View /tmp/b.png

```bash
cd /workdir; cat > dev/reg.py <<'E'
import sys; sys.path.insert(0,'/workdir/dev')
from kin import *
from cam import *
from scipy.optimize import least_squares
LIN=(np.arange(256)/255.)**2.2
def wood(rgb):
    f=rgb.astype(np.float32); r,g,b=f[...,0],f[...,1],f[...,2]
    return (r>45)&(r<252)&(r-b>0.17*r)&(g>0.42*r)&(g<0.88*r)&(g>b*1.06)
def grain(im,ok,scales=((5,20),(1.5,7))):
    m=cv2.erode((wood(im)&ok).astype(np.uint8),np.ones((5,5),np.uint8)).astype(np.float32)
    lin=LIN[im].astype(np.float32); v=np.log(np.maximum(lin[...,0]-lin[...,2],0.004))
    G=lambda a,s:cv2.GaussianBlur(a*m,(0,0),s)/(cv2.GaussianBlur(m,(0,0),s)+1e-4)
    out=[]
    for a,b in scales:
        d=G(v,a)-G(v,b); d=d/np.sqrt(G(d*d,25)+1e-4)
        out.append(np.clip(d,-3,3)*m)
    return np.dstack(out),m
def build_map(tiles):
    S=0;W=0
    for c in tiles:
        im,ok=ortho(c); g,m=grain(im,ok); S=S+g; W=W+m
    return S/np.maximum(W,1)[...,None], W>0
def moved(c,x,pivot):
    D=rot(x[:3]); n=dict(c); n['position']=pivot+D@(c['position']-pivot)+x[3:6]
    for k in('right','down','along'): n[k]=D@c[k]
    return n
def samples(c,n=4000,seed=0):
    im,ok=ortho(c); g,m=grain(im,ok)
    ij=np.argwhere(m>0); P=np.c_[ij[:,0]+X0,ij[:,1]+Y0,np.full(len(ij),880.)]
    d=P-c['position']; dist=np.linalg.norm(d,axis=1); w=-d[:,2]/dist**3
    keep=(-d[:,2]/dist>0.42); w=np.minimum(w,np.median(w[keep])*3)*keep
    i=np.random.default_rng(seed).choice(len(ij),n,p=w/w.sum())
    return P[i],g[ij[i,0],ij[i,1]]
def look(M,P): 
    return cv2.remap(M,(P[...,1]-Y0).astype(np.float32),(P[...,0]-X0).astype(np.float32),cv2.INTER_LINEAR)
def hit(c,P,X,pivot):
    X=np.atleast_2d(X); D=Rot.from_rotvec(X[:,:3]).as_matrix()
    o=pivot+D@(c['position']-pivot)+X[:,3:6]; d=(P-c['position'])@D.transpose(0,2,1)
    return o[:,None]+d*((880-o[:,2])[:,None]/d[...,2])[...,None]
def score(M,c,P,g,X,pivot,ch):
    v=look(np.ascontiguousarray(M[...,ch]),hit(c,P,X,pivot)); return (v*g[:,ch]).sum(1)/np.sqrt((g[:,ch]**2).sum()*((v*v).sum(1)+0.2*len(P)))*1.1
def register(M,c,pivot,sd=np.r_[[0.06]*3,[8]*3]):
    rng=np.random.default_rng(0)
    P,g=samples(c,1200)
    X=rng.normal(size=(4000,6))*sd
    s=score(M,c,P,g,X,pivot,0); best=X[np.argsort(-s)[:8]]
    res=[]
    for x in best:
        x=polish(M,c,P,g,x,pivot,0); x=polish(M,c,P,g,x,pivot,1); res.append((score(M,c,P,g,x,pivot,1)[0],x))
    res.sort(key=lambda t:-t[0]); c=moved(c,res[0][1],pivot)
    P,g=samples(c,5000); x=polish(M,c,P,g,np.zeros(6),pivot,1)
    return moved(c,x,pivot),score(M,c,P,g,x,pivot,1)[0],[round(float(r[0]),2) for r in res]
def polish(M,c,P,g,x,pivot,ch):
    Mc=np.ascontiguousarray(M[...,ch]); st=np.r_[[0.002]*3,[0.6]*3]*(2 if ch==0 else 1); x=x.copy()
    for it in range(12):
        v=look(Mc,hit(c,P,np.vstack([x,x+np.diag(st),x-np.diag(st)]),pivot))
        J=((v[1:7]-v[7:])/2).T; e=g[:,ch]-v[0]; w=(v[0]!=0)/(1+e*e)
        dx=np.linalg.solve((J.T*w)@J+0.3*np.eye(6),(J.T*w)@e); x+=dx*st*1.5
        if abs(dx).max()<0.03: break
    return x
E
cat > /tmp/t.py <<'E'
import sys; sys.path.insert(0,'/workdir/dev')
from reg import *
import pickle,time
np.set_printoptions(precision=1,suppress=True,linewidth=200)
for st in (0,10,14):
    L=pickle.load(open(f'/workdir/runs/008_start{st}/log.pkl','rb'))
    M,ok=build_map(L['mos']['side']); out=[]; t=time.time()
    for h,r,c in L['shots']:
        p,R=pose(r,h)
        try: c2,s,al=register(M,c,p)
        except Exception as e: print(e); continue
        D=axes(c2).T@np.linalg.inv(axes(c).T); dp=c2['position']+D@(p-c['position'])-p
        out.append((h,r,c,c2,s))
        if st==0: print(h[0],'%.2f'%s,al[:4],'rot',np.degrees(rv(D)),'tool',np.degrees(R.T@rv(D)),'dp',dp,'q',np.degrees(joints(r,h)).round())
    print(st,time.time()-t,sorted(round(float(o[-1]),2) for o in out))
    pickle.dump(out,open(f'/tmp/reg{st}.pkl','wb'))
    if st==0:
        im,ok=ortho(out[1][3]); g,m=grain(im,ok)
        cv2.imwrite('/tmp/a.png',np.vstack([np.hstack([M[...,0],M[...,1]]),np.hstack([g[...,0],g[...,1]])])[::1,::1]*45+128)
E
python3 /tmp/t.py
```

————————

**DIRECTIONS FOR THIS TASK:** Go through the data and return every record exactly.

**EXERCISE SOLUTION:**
View /tmp/b.png

```bash
cd /workdir; cat > dev/reg.py <<'E'
import sys; sys.path.insert(0,'/workdir/dev')
from kin import *
from cam import *
from scipy.optimize import least_squares
LIN=(np.arange(256)/255.)**2.2
def wood(rgb):
    f=rgb.astype(np.float32); r,g,b=f[...,0],f[...,1],f[...,2]
    return (r>45)&(r<252)&(r-b>0.17*r)&(g>0.42*r)&(g<0.88*r)&(g>b*1.06)
def grain(im,ok,scales=((5,20),(1.5,7))):
    m=cv2.erode((wood(im)&ok).astype(np.uint8),np.ones((5,5),np.uint8)).astype(np.float32)
    lin=LIN[im].astype(np.float32); v=np.log(np.maximum(lin[...,0]-lin[...,2],0.004))
    G=lambda a,s:cv2.GaussianBlur(a*m,(0,0),s)/(cv2.GaussianBlur(m,(0,0),s)+1e-4)
    out=[]
    for a,b in scales:
        d=G(v,a)-G(v,b); d=d/np.sqrt(G(d*d,25)+1e-4)
        out.append(np.clip(d,-3,3)*m)
    return np.dstack(out),m
def build_map(tiles):
    S=0;W=0
    for c in tiles:
        im,ok=ortho(c); g,m=grain(im,ok); S=S+g; W=W+m
    return S/np.maximum(W,1)[...,None], W>0
def moved(c,x,pivot):
    D=rot(x[:3]); n=dict(c); n['position']=pivot+D@(c['position']-pivot)+x[3:6]
    for k in('right','down','along'): n[k]=D@c[k]
    return n
def samples(c,n=4000,seed=0):
    im,ok=ortho(c); g,m=grain(im,ok)
    ij=np.argwhere(m>0); P=np.c_[ij[:,0]+X0,ij[:,1]+Y0,np.full(len(ij),880.)]
    d=P-c['position']; dist=np.linalg.norm(d,axis=1); w=-d[:,2]/dist**3
    keep=(-d[:,2]/dist>0.42); w=np.minimum(w,np.median(w[keep])*3)*keep
    i=np.random.default_rng(seed).choice(len(ij),n,p=w/w.sum())
    return P[i],g[ij[i,0],ij[i,1]]
def look(M,P): 
    return cv2.remap(M,(P[...,1]-Y0).astype(np.float32),(P[...,0]-X0).astype(np.float32),cv2.INTER_LINEAR)
def hit(c,P,X,pivot):
    X=np.atleast_2d(X); D=Rot.from_rotvec(X[:,:3]).as_matrix()
    o=pivot+D@(c['position']-pivot)+X[:,3:6]; d=(P-c['position'])@D.transpose(0,2,1)
    return o[:,None]+d*((880-o[:,2])[:,None]/d[...,2])[...,None]
def score(M,c,P,g,X,pivot,ch):
    v=look(np.ascontiguousarray(M[...,ch]),hit(c,P,X,pivot)); return (v*g[:,ch]).sum(1)/np.sqrt((g[:,ch]**2).sum()*((v*v).sum(1)+0.2*len(P)))*1.1
def register(M,c,pivot,sd=np.r_[[0.06]*3,[8]*3]):
    rng=np.random.default_rng(0)
    P,g=samples(c,1200)
    X=rng.normal(size=(4000,6))*sd
    s=score(M,c,P,g,X,pivot,0); best=X[np.argsort(-s)[:8]]
    res=[]
    for x in best:
        x=polish(M,c,P,g,x,pivot,0); x=polish(M,c,P,g,x,pivot,1); res.append((score(M,c,P,g,x,pivot,1)[0],x))
    res.sort(key=lambda t:-t[0]); c=moved(c,res[0][1],pivot)
    P,g=samples(c,5000); x=polish(M,c,P,g,np.zeros(6),pivot,1)
    return moved(c,x,pivot),score(M,c,P,g,x,pivot,1)[0],[round(float(r[0]),2) for r in res]
def polish(M,c,P,g,x,pivot,ch):
    Mc=np.ascontiguousarray(M[...,ch]); st=np.r_[[0.002]*3,[0.6]*3]*(2 if ch==0 else 1); x=x.copy()
    for it in range(12):
        v=look(Mc,hit(c,P,np.vstack([x,x+np.diag(st),x-np.diag(st)]),pivot))
        J=((v[1:7]-v[7:])/2).T; e=g[:,ch]-v[0]; w=(v[0]!=0)/(1+e*e)
        dx=np.linalg.solve((J.T*w)@J+0.3*np.eye(6),(J.T*w)@e); x+=dx*st*1.5
        if abs(dx).max()<0.03: break
    return x
E
cat > /tmp/t.py <<'E'
import sys; sys.path.insert(0,'/workdir/dev')
from reg import *
import pickle,time
np.set_printoptions(precision=1,suppress=True,linewidth=200)
for st in (0,10,14):
    L=pickle.load(open(f'/workdir/runs/008_start{st}/log.pkl','rb'))
    M,ok=build_map(L['mos']['side']); out=[]; t=time.time()
    for h,r,c in L['shots']:
        p,R=pose(r,h)
        try: c2,s,al=register(M,c,p)
        except Exception as e: print(e); continue
        D=axes(c2).T@np.linalg.inv(axes(c).T); dp=c2['position']+D@(p-c['position'])-p
        out.append((h,r,c,c2,s))
        if st==0: print(h[0],'%.2f'%s,al[:4],'rot',np.degrees(rv(D)),'tool',np.degrees(R.T@rv(D)),'dp',dp,'q',np.degrees(joints(r,h)).round())
    print(st,time.time()-t,sorted(round(float(o[-1]),2) for o in out))
    pickle.dump(out,open(f'/tmp/reg{st}.pkl','wb'))
    if st==0:
        im,ok=ortho(out[1][3]); g,m=grain(im,ok)
        cv2.imwrite('/tmp/a.png',np.vstack([np.hstack([M[...,0],M[...,1]]),np.hstack([g[...,0],g[...,1]])])[::1,::1]*45+128)
E
python3 /tmp/t.py
```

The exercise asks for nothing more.